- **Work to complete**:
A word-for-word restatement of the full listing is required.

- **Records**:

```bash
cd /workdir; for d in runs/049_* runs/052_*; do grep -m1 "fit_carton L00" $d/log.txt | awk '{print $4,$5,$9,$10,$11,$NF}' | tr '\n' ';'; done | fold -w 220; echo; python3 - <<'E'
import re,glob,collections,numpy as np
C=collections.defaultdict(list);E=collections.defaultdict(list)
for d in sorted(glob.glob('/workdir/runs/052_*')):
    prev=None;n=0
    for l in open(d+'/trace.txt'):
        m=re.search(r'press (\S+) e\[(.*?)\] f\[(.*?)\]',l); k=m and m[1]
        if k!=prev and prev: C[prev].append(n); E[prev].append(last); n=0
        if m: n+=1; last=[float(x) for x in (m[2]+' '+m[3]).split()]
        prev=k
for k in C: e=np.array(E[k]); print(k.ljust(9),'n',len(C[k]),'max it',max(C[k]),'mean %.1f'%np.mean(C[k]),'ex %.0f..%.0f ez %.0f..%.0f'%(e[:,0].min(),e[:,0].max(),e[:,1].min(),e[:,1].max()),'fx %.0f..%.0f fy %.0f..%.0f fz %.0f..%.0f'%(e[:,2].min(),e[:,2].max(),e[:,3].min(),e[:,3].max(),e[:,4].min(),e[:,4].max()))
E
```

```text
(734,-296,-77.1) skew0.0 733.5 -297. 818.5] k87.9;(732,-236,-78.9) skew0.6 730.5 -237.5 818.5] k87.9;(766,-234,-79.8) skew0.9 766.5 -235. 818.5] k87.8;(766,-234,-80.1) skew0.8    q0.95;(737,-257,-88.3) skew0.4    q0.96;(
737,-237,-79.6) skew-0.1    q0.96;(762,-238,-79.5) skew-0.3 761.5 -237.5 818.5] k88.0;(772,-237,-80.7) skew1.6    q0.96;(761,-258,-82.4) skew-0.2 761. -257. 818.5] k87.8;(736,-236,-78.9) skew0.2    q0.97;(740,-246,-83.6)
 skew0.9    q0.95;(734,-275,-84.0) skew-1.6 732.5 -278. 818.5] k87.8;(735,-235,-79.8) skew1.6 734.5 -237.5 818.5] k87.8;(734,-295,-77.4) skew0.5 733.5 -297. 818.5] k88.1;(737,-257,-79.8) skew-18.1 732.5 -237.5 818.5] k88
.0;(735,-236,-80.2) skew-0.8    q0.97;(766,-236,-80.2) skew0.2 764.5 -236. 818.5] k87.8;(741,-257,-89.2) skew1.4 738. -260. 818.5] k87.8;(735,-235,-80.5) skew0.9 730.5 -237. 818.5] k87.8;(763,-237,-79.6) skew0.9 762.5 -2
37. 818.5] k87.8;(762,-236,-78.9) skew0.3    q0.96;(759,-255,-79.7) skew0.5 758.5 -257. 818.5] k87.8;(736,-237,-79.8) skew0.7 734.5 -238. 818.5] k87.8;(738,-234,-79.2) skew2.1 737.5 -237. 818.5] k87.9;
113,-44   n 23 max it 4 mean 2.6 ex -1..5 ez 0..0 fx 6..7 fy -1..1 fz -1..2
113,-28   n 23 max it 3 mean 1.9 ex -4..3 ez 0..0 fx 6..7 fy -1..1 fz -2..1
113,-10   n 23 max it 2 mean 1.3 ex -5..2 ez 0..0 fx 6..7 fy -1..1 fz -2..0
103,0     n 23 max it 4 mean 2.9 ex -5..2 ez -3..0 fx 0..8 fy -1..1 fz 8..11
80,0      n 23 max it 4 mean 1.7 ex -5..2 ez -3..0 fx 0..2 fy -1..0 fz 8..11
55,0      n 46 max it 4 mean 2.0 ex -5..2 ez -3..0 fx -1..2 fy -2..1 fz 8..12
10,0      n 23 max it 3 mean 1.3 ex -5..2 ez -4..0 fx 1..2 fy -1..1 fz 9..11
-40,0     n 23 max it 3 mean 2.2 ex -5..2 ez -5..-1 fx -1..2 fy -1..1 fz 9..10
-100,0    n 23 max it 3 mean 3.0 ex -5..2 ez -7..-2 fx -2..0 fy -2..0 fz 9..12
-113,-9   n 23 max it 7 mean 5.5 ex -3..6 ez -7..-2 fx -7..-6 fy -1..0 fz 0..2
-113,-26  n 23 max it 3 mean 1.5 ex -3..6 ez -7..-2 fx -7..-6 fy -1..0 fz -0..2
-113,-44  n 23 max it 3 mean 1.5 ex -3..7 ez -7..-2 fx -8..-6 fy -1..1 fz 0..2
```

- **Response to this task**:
```bash
cd /workdir; for d in runs/049_* runs/052_*; do grep -m1 "fit_carton L00" $d/log.txt | awk '{print $4,$5,$9,$10,$11,$NF}' | tr '\n' ';'; done | fold -w 220; echo; python3 - <<'E'
import re,glob,collections,numpy as np
C=collections.defaultdict(list);E=collections.defaultdict(list)
for d in sorted(glob.glob('/workdir/runs/052_*')):
    prev=None;n=0
    for l in open(d+'/trace.txt'):
        m=re.search(r'press (\S+) e\[(.*?)\] f\[(.*?)\]',l); k=m and m[1]
        if k!=prev and prev: C[prev].append(n); E[prev].append(last); n=0
        if m: n+=1; last=[float(x) for x in (m[2]+' '+m[3]).split()]
        prev=k
for k in C: e=np.array(E[k]); print(k.ljust(9),'n',len(C[k]),'max it',max(C[k]),'mean %.1f'%np.mean(C[k]),'ex %.0f..%.0f ez %.0f..%.0f'%(e[:,0].min(),e[:,0].max(),e[:,1].min(),e[:,1].max()),'fx %.0f..%.0f fy %.0f..%.0f fz %.0f..%.0f'%(e[:,2].min(),e[:,2].max(),e[:,3].min(),e[:,3].max(),e[:,4].min(),e[:,4].max()))
E
```

```text
(734,-296,-77.1) skew0.0 733.5 -297. 818.5] k87.9;(732,-236,-78.9) skew0.6 730.5 -237.5 818.5] k87.9;(766,-234,-79.8) skew0.9 766.5 -235. 818.5] k87.8;(766,-234,-80.1) skew0.8    q0.95;(737,-257,-88.3) skew0.4    q0.96;(
737,-237,-79.6) skew-0.1    q0.96;(762,-238,-79.5) skew-0.3 761.5 -237.5 818.5] k88.0;(772,-237,-80.7) skew1.6    q0.96;(761,-258,-82.4) skew-0.2 761. -257. 818.5] k87.8;(736,-236,-78.9) skew0.2    q0.97;(740,-246,-83.6)
 skew0.9    q0.95;(734,-275,-84.0) skew-1.6 732.5 -278. 818.5] k87.8;(735,-235,-79.8) skew1.6 734.5 -237.5 818.5] k87.8;(734,-295,-77.4) skew0.5 733.5 -297. 818.5] k88.1;(737,-257,-79.8) skew-18.1 732.5 -237.5 818.5] k88
.0;(735,-236,-80.2) skew-0.8    q0.97;(766,-236,-80.2) skew0.2 764.5 -236. 818.5] k87.8;(741,-257,-89.2) skew1.4 738. -260. 818.5] k87.8;(735,-235,-80.5) skew0.9 730.5 -237. 818.5] k87.8;(763,-237,-79.6) skew0.9 762.5 -2
37. 818.5] k87.8;(762,-236,-78.9) skew0.3    q0.96;(759,-255,-79.7) skew0.5 758.5 -257. 818.5] k87.8;(736,-237,-79.8) skew0.7 734.5 -238. 818.5] k87.8;(738,-234,-79.2) skew2.1 737.5 -237. 818.5] k87.9;
113,-44   n 23 max it 4 mean 2.6 ex -1..5 ez 0..0 fx 6..7 fy -1..1 fz -1..2
113,-28   n 23 max it 3 mean 1.9 ex -4..3 ez 0..0 fx 6..7 fy -1..1 fz -2..1
113,-10   n 23 max it 2 mean 1.3 ex -5..2 ez 0..0 fx 6..7 fy -1..1 fz -2..0
103,0     n 23 max it 4 mean 2.9 ex -5..2 ez -3..0 fx 0..8 fy -1..1 fz 8..11
80,0      n 23 max it 4 mean 1.7 ex -5..2 ez -3..0 fx 0..2 fy -1..0 fz 8..11
55,0      n 46 max it 4 mean 2.0 ex -5..2 ez -3..0 fx -1..2 fy -2..1 fz 8..12
10,0      n 23 max it 3 mean 1.3 ex -5..2 ez -4..0 fx 1..2 fy -1..1 fz 9..11
-40,0     n 23 max it 3 mean 2.2 ex -5..2 ez -5..-1 fx -1..2 fy -1..1 fz 9..10
-100,0    n 23 max it 3 mean 3.0 ex -5..2 ez -7..-2 fx -2..0 fy -2..0 fz 9..12
-113,-9   n 23 max it 7 mean 5.5 ex -3..6 ez -7..-2 fx -7..-6 fy -1..0 fz 0..2
-113,-26  n 23 max it 3 mean 1.5 ex -3..6 ez -7..-2 fx -7..-6 fy -1..0 fz -0..2
-113,-44  n 23 max it 3 mean 1.5 ex -3..7 ez -7..-2 fx -8..-6 fy -1..1 fz 0..2
```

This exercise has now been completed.